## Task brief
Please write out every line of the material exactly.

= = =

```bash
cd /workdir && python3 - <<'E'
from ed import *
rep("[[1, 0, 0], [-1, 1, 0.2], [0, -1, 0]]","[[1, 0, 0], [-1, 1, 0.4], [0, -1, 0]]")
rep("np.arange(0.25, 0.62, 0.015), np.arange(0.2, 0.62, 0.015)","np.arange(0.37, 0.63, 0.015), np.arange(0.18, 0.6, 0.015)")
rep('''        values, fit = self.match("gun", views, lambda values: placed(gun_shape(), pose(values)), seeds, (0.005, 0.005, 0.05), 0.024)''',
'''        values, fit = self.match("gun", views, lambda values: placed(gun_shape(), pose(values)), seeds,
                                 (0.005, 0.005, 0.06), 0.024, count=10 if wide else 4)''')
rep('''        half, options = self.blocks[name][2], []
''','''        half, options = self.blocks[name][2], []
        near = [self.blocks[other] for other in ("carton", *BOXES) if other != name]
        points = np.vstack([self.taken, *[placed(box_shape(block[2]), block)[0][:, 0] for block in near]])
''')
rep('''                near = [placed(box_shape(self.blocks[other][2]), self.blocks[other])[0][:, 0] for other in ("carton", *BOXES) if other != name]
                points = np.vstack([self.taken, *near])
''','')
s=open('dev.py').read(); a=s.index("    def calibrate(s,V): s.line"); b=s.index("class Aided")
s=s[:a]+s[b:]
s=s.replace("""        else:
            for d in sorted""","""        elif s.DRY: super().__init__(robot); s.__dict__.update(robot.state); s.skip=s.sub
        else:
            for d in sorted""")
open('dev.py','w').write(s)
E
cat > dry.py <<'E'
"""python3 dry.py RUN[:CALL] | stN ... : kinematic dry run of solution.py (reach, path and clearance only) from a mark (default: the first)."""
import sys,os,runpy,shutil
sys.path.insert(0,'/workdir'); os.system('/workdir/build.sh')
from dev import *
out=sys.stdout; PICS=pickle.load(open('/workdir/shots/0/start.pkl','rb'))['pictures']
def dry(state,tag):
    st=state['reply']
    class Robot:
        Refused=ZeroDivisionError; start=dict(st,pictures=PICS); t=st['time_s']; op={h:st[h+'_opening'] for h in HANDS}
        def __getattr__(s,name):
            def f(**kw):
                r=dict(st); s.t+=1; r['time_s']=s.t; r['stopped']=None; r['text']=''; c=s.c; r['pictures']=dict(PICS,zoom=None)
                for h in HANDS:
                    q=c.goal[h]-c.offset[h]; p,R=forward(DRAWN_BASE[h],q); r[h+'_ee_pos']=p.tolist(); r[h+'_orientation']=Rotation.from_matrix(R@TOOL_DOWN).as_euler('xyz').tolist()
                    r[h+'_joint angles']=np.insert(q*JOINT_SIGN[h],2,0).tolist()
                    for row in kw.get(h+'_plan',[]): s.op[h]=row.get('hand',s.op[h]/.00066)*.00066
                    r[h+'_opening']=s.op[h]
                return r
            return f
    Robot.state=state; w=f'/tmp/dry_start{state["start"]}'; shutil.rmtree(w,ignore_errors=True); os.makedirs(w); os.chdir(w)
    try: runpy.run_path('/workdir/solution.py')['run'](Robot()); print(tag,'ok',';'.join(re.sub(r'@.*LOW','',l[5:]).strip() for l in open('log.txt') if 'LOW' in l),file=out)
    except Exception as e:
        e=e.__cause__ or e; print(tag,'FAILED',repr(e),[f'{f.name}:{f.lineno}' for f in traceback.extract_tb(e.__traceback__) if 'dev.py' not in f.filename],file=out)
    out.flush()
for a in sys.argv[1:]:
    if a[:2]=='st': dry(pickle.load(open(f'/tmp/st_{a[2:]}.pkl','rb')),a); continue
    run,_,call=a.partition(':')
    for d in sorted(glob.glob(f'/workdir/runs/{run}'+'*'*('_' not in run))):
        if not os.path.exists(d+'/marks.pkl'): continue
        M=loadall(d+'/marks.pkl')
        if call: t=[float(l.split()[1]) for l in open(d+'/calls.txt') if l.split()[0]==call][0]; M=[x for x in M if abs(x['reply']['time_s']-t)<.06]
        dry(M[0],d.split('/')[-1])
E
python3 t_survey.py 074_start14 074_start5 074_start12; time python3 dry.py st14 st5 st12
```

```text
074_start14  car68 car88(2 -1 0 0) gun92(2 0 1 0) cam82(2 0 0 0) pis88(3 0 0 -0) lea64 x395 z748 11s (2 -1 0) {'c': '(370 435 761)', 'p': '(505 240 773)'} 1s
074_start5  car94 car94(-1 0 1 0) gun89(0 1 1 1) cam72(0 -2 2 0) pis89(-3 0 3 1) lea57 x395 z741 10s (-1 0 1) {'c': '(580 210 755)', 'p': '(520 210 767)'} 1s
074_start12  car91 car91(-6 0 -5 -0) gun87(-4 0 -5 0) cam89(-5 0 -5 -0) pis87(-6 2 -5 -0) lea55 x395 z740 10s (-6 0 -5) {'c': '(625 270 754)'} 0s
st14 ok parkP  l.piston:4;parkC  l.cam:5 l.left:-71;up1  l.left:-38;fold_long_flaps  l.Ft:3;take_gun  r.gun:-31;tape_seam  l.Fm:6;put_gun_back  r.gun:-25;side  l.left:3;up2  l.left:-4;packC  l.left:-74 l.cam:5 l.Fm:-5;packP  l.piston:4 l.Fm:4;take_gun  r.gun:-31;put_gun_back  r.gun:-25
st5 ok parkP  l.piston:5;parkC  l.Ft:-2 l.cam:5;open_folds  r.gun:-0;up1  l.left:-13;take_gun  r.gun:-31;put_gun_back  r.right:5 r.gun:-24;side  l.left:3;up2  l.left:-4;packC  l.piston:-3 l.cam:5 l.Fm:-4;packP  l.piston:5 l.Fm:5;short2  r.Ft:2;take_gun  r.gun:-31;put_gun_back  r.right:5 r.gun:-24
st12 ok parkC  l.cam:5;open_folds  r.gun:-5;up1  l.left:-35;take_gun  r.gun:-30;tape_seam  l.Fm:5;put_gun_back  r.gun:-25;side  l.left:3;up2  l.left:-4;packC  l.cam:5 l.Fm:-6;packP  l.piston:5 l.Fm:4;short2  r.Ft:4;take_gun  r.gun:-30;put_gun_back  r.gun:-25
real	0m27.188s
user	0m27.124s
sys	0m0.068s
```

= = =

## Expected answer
```bash
cd /workdir && python3 - <<'E'
from ed import *
rep("[[1, 0, 0], [-1, 1, 0.2], [0, -1, 0]]","[[1, 0, 0], [-1, 1, 0.4], [0, -1, 0]]")
rep("np.arange(0.25, 0.62, 0.015), np.arange(0.2, 0.62, 0.015)","np.arange(0.37, 0.63, 0.015), np.arange(0.18, 0.6, 0.015)")
rep('''        values, fit = self.match("gun", views, lambda values: placed(gun_shape(), pose(values)), seeds, (0.005, 0.005, 0.05), 0.024)''',
'''        values, fit = self.match("gun", views, lambda values: placed(gun_shape(), pose(values)), seeds,
                                 (0.005, 0.005, 0.06), 0.024, count=10 if wide else 4)''')
rep('''        half, options = self.blocks[name][2], []
''','''        half, options = self.blocks[name][2], []
        near = [self.blocks[other] for other in ("carton", *BOXES) if other != name]
        points = np.vstack([self.taken, *[placed(box_shape(block[2]), block)[0][:, 0] for block in near]])
''')
rep('''                near = [placed(box_shape(self.blocks[other][2]), self.blocks[other])[0][:, 0] for other in ("carton", *BOXES) if other != name]
                points = np.vstack([self.taken, *near])
''','')
s=open('dev.py').read(); a=s.index("    def calibrate(s,V): s.line"); b=s.index("class Aided")
s=s[:a]+s[b:]
s=s.replace("""        else:
            for d in sorted""","""        elif s.DRY: super().__init__(robot); s.__dict__.update(robot.state); s.skip=s.sub
        else:
            for d in sorted""")
open('dev.py','w').write(s)
E
cat > dry.py <<'E'
"""python3 dry.py RUN[:CALL] | stN ... : kinematic dry run of solution.py (reach, path and clearance only) from a mark (default: the first)."""
import sys,os,runpy,shutil
sys.path.insert(0,'/workdir'); os.system('/workdir/build.sh')
from dev import *
out=sys.stdout; PICS=pickle.load(open('/workdir/shots/0/start.pkl','rb'))['pictures']
def dry(state,tag):
    st=state['reply']
    class Robot:
        Refused=ZeroDivisionError; start=dict(st,pictures=PICS); t=st['time_s']; op={h:st[h+'_opening'] for h in HANDS}
        def __getattr__(s,name):
            def f(**kw):
                r=dict(st); s.t+=1; r['time_s']=s.t; r['stopped']=None; r['text']=''; c=s.c; r['pictures']=dict(PICS,zoom=None)
                for h in HANDS:
                    q=c.goal[h]-c.offset[h]; p,R=forward(DRAWN_BASE[h],q); r[h+'_ee_pos']=p.tolist(); r[h+'_orientation']=Rotation.from_matrix(R@TOOL_DOWN).as_euler('xyz').tolist()
                    r[h+'_joint angles']=np.insert(q*JOINT_SIGN[h],2,0).tolist()
                    for row in kw.get(h+'_plan',[]): s.op[h]=row.get('hand',s.op[h]/.00066)*.00066
                    r[h+'_opening']=s.op[h]
                return r
            return f
    Robot.state=state; w=f'/tmp/dry_start{state["start"]}'; shutil.rmtree(w,ignore_errors=True); os.makedirs(w); os.chdir(w)
    try: runpy.run_path('/workdir/solution.py')['run'](Robot()); print(tag,'ok',';'.join(re.sub(r'@.*LOW','',l[5:]).strip() for l in open('log.txt') if 'LOW' in l),file=out)
    except Exception as e:
        e=e.__cause__ or e; print(tag,'FAILED',repr(e),[f'{f.name}:{f.lineno}' for f in traceback.extract_tb(e.__traceback__) if 'dev.py' not in f.filename],file=out)
    out.flush()
for a in sys.argv[1:]:
    if a[:2]=='st': dry(pickle.load(open(f'/tmp/st_{a[2:]}.pkl','rb')),a); continue
    run,_,call=a.partition(':')
    for d in sorted(glob.glob(f'/workdir/runs/{run}'+'*'*('_' not in run))):
        if not os.path.exists(d+'/marks.pkl'): continue
        M=loadall(d+'/marks.pkl')
        if call: t=[float(l.split()[1]) for l in open(d+'/calls.txt') if l.split()[0]==call][0]; M=[x for x in M if abs(x['reply']['time_s']-t)<.06]
        dry(M[0],d.split('/')[-1])
E
python3 t_survey.py 074_start14 074_start5 074_start12; time python3 dry.py st14 st5 st12
```

```text
074_start14  car68 car88(2 -1 0 0) gun92(2 0 1 0) cam82(2 0 0 0) pis88(3 0 0 -0) lea64 x395 z748 11s (2 -1 0) {'c': '(370 435 761)', 'p': '(505 240 773)'} 1s
074_start5  car94 car94(-1 0 1 0) gun89(0 1 1 1) cam72(0 -2 2 0) pis89(-3 0 3 1) lea57 x395 z741 10s (-1 0 1) {'c': '(580 210 755)', 'p': '(520 210 767)'} 1s
074_start12  car91 car91(-6 0 -5 -0) gun87(-4 0 -5 0) cam89(-5 0 -5 -0) pis87(-6 2 -5 -0) lea55 x395 z740 10s (-6 0 -5) {'c': '(625 270 754)'} 0s
st14 ok parkP  l.piston:4;parkC  l.cam:5 l.left:-71;up1  l.left:-38;fold_long_flaps  l.Ft:3;take_gun  r.gun:-31;tape_seam  l.Fm:6;put_gun_back  r.gun:-25;side  l.left:3;up2  l.left:-4;packC  l.left:-74 l.cam:5 l.Fm:-5;packP  l.piston:4 l.Fm:4;take_gun  r.gun:-31;put_gun_back  r.gun:-25
st5 ok parkP  l.piston:5;parkC  l.Ft:-2 l.cam:5;open_folds  r.gun:-0;up1  l.left:-13;take_gun  r.gun:-31;put_gun_back  r.right:5 r.gun:-24;side  l.left:3;up2  l.left:-4;packC  l.piston:-3 l.cam:5 l.Fm:-4;packP  l.piston:5 l.Fm:5;short2  r.Ft:2;take_gun  r.gun:-31;put_gun_back  r.right:5 r.gun:-24
st12 ok parkC  l.cam:5;open_folds  r.gun:-5;up1  l.left:-35;take_gun  r.gun:-30;tape_seam  l.Fm:5;put_gun_back  r.gun:-25;side  l.left:3;up2  l.left:-4;packC  l.cam:5 l.Fm:-6;packP  l.piston:5 l.Fm:4;short2  r.Ft:4;take_gun  r.gun:-30;put_gun_back  r.gun:-25
real	0m27.188s
user	0m27.124s
sys	0m0.068s
```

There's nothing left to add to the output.